If we want to take wildlife management to the next level, then we can start measuring bio-indicators. Besides monitoring population size, it is also important to examine the quality of a population through bio-indicators. Bio-indicators are features that can be measured on the animal or the vegetation and describe the elements and conditions of the individual, population and environment. By continuously collecting and controlling bio-indicators, we can assess the processes and the intensity of the processes in a population without knowing the precise population size.

Bio-indicators is a too big and widespread topic for this article and will be discussed in more detail in another article.

Don’t just talk… Take action!

…If we don’t start somewhere, the future of wildlife management and hunting might be in danger…

Apart from effectively managing our wildlife population, we can use the data to archive the information and consciously use it to our own benefit and the benefit of the natural world; be it using it for research and publishing and therefore improving our current management actions, or reporting different situations or more importantly, using it for communicating to policymakers.

We as humans have the responsibility of what happens to our land, and just going out into the field and hunting without any knowledge of the current situation is an irresponsible and dangerous way to manage our land.

If we want to have larger and higher quality populations, meaning more meat, bigger antlers and more hunting opportunities, then we need to start collecting numbers.

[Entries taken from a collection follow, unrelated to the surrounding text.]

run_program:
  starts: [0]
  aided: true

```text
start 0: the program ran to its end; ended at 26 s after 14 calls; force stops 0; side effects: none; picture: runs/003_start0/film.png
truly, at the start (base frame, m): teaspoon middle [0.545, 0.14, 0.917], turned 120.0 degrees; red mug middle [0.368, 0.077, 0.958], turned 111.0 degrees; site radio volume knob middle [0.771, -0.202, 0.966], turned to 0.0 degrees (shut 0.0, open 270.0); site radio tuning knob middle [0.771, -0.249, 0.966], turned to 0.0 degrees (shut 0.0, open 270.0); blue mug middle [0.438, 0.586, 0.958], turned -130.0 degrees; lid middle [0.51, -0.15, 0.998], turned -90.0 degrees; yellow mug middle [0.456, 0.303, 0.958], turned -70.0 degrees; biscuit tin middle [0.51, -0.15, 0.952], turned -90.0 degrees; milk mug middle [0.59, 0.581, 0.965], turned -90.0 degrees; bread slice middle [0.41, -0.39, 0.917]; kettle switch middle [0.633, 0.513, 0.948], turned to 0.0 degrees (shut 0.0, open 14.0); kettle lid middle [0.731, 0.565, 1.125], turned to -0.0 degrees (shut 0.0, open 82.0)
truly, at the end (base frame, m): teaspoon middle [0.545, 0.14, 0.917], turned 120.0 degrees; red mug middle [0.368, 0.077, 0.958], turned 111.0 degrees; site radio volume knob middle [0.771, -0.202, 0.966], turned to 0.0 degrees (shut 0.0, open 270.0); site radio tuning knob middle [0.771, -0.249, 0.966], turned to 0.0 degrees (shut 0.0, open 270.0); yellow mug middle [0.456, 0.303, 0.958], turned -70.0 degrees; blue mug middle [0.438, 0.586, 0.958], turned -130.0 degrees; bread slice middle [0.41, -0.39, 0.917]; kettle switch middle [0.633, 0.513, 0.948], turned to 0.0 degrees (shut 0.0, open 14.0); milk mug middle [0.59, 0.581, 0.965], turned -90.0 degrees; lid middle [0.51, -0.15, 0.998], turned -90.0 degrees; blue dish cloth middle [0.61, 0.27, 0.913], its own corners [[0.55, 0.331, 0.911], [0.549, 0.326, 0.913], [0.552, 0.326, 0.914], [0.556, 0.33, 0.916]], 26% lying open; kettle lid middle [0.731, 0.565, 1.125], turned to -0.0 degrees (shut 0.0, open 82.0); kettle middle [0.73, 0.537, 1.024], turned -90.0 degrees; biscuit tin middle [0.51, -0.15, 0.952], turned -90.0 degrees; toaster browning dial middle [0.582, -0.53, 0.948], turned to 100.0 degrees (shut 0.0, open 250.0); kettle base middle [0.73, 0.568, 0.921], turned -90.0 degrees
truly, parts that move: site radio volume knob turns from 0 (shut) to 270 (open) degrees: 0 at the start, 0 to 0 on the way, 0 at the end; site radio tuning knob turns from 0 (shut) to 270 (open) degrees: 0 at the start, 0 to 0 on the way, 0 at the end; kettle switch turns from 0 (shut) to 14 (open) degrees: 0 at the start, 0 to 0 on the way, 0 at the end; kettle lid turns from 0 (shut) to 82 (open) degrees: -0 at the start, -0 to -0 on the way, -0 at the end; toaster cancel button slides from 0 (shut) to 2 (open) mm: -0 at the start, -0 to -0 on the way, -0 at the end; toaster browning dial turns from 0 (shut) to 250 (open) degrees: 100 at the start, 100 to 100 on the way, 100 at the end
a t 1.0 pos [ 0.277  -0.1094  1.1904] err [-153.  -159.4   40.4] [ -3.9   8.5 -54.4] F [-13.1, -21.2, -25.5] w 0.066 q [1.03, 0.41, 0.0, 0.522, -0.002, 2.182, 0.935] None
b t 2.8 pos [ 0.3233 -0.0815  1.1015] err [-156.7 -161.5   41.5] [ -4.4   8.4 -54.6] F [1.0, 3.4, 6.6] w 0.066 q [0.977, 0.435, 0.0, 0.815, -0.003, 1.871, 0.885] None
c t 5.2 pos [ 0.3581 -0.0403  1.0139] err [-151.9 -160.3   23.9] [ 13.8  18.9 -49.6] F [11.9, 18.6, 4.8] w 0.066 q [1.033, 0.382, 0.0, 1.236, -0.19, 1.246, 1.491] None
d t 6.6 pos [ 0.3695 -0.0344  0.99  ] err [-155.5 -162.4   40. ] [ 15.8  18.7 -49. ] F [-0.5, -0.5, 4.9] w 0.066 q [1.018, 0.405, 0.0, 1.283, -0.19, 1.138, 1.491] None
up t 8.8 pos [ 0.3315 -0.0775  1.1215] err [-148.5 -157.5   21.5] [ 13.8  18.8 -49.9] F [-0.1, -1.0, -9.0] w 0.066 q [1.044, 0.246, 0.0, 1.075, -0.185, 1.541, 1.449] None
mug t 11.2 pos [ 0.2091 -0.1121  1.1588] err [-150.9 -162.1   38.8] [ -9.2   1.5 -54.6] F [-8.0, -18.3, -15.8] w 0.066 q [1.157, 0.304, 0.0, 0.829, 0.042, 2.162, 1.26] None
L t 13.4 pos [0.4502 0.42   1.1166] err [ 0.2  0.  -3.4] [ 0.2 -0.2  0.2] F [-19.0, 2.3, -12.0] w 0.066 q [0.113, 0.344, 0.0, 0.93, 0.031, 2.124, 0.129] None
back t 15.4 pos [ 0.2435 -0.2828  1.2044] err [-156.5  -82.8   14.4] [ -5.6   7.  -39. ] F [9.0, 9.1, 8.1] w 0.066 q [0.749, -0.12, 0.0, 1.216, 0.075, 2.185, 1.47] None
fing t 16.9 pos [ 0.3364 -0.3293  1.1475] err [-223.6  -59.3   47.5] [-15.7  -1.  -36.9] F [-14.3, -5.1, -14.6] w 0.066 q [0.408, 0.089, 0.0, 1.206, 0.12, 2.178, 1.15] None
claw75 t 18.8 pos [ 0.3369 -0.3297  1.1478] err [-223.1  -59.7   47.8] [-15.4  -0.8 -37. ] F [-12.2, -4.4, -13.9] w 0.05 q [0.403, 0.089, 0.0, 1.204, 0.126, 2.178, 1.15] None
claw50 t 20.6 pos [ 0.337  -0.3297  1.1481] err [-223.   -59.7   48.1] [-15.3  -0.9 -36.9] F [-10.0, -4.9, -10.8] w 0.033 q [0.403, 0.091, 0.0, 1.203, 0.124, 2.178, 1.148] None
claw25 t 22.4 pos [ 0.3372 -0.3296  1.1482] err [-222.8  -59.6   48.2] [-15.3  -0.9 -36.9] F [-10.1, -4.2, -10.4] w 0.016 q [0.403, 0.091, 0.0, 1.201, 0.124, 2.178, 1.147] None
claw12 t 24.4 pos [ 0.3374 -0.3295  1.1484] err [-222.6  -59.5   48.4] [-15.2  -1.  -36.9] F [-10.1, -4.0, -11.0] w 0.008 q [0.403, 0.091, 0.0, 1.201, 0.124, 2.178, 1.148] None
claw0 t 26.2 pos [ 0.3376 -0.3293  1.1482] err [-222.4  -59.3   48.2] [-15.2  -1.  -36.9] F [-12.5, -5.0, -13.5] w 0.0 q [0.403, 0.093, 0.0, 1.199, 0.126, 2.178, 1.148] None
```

Besides, we all want to see future generations enjoying nature as much as we do. And if we don’t start somewhere, the future of wildlife management and hunting might be in danger.

Therefore, when we focus on wildlife, we need to know as much as possible about the current species, in order to effectively manage them, or to save them, and we do this by collecting information, or how Galileo Galilei said: “Measure what is measurable, and make measurable what is not so.”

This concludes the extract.